L’affaire des téléphones portables retrouvés dans la cellule de Farba Ngom à la prison de Rebeuss prend une nouvelle tournure. Invité d’une émission sur Sen TV, Maitre Boubacar Cissé, avocat du député-maire, a livré de fracassantes révélations sur les conditions dans lesquelles l’opération de fouille aurait été menée au pavillon spécial.
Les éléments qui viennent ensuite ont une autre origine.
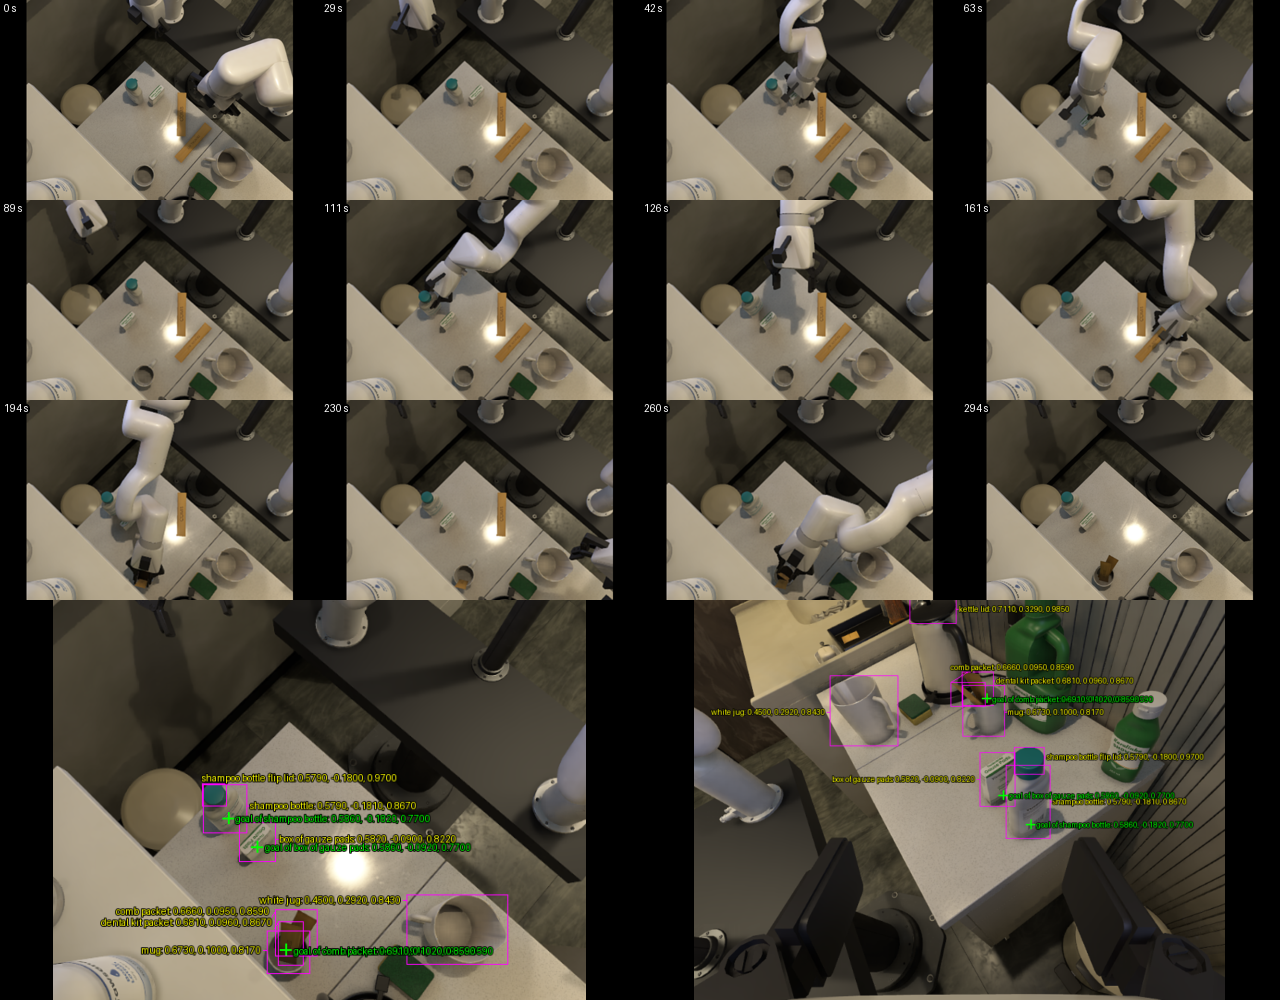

Selon l’avocat, la mission aurait été conduite directement par le directeur général adjoint de l’Administration pénitentiaire, récemment nommé, à travers une commission constituée sur instruction du ministre de la Justice. Maitre Cissé affirme que le directeur général de l’Administration pénitentiaire et le directeur du pavillon spécial n’auraient même pas été informés de l’opération à l’avance. « Il n’est écrit nulle part que le DGA a cette prérogative de se rendre dans une prison et de fouiller des détenus », a soutenu l’avocat.
D’après son récit, la commission aurait d’abord effectué une descente dans l’enceinte de la prison de Rebeuss sans rien trouver avant de se diriger exclusivement vers la cellule occupée par Farba Ngom. « Ils sont allés directement dans sa cellule à 1 h du matin. Uniquement celle de Farba Ngom », affirme Me Cissé.
L’avocat indique que deux téléphones portables ont effectivement été saisis dans la cellule. Mais il dénonce surtout la manière dont ces appareils auraient été récupérés. Selon lui, les téléphones auraient dû être consignés dans un registre ou placés sous scellés au niveau de la prison. À la place, les membres de la mission seraient repartis avec les appareils pour procéder à leur exploitation.
« On devait informer le directeur de la prison, consigner les téléphones et éventuellement les placer sous scellés. Mais ils sont partis avec », déclare-t-il.
Revenant sur la conférence de presse de la ministre de la Justice au cours de laquelle des éléments issus des téléphones de Farba Ngom avaient été évoqués publiquement, notamment des conversations avec ses avocats, Me Cissé ne conteste pas avoir échangé avec son client, mais estime qu’il est normal qu’un détenu communique avec son conseil.
Par ailleurs, plusieurs sources proches de l’Administration pénitentiaire décrivent une opération à forte dimension politique. Certaines estiment que cette affaire visait également le directeur général de l’Administration pénitentiaire, dont le travail aurait pourtant été salué récemment par des parlementaires lors du vote du budget du ministère de la Justice. D’autres accusations portent sur les conditions de nomination du directeur général adjoint ainsi que sur la procédure ayant conduit à la création de la commission de fouille.
Selon ces sources, la circulaire ayant servi de base à l’opération aurait été préparée à l’insu du directeur général de l’Administration pénitentiaire.
L’affaire continue ainsi d’alimenter les tensions au sein de l’Administration pénitentiaire.